On November 13, 1977, Steven Katsaris, father of People’s Temple member, Maria Katsaris, met with his daughter in Georgetown through the good offices of the Guyanese Ambassador to the United states and with the active assistance of the Embassy. Katsaris was concerned about his daughter’s welfare and had previously attempted, without success, to meet with her in Georgetown in September 1977. Despite earlier, friendly letters to her father, Maria, who was accompanied by three other People’s Temple members, including a lawyer, was hostile to her father and uncommunicative. As a result of this meeting, Katsaris concluded that his daughter had been psychologically turned against him by the People’s Temple.

On November 22, 1977, the Department received from Haas, the Stoens’ attorney, a California court order assigning joint custody of John Stoen to both his parents and revoking any previous custody assignments signed by the father or mother. Haas also submitted a notarized statement from Mrs. Stoen revoking any and all previous powers of attorney or other authorizations granting custody of her son, and a similar statement from Mr. Stoen revoking parental consent and the power of attorney dated March 9, 1976 authorizing Joyce Touchette to act as guardian and Jim Jones et al to take any and all action deemed fit for the welfare of John Stoen. Copies of these documents were submitted also to the Guyanese court.

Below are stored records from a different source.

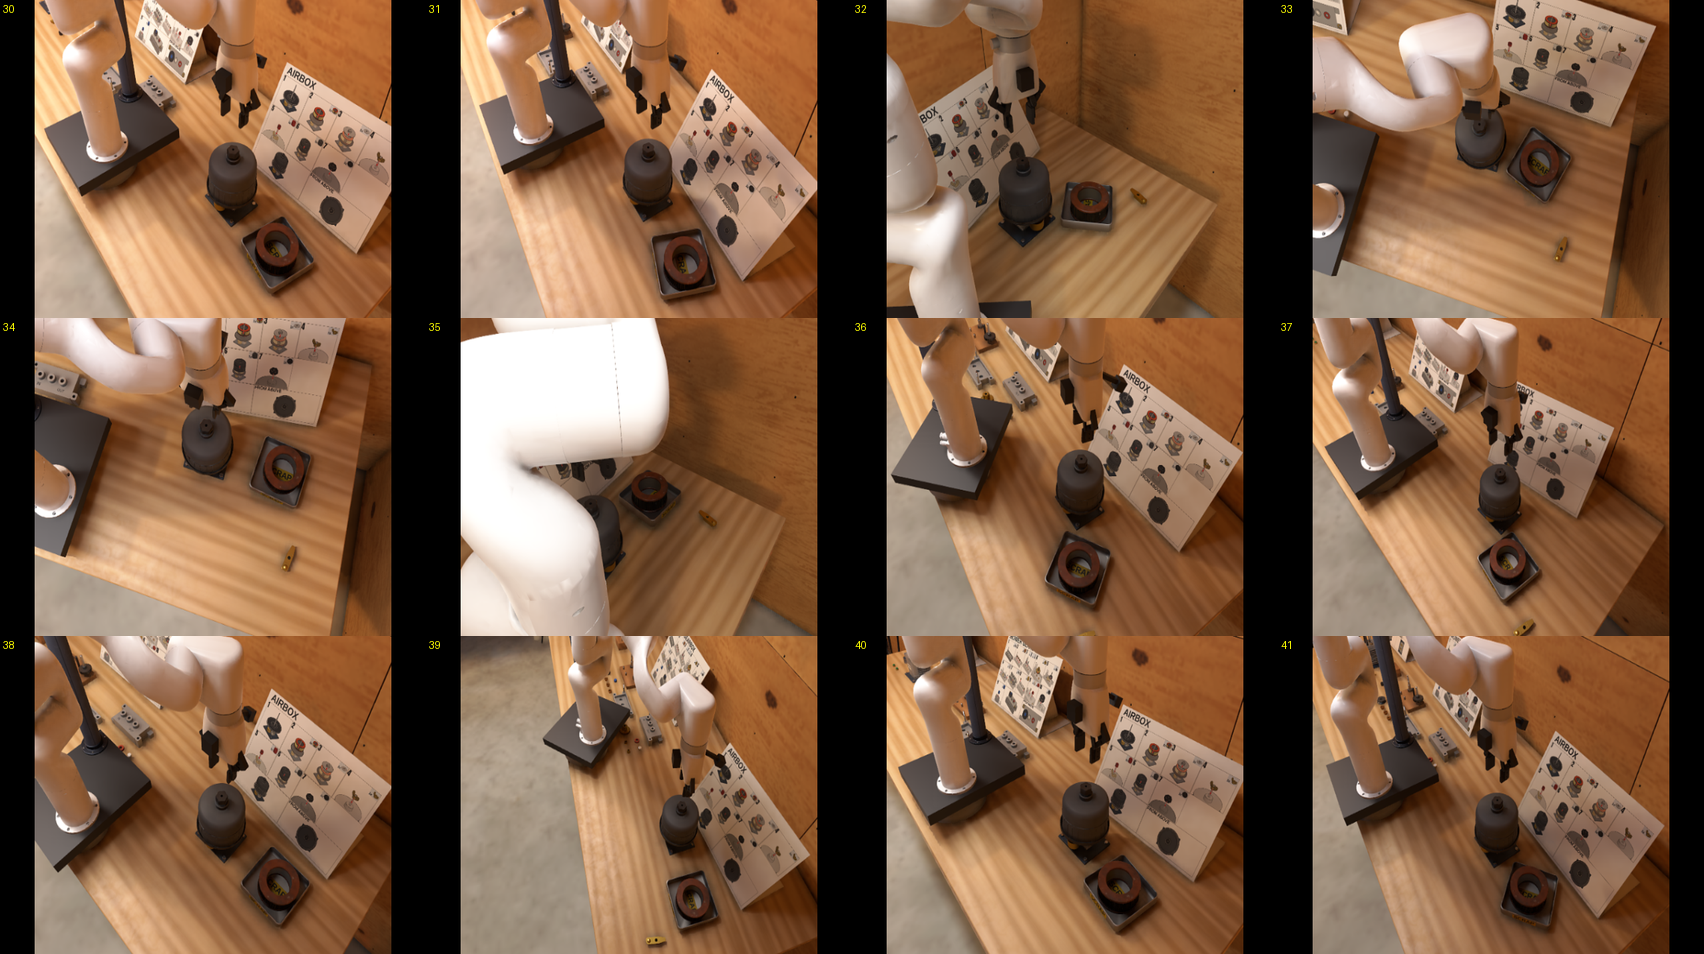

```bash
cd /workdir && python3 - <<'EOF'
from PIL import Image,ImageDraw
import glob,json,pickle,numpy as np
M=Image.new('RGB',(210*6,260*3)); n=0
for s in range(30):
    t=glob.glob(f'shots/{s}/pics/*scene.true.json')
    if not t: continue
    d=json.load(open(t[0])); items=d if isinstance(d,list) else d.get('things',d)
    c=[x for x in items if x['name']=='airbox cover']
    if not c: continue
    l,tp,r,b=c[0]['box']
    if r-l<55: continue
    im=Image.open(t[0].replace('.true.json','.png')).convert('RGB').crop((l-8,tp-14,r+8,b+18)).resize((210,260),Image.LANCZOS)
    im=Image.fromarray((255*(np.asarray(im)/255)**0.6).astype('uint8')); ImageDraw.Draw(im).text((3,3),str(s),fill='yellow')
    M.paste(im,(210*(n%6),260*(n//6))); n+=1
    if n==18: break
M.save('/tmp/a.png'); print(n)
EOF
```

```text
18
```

On December 2, 1977, the Department informed the Embassy of numerous Privacy Act requests which it had received through the Charles Garry law firm in San Francisco from members of the People’s Temple. The Department asked the post to ascertain whether relevant material existed in its files. On receipt of an affirmative Embassy reply, the Department, on December 14, 1977, forwarded a list of the names of those persons making the requests. The Embassy submitted relevant material on March 23, 1978.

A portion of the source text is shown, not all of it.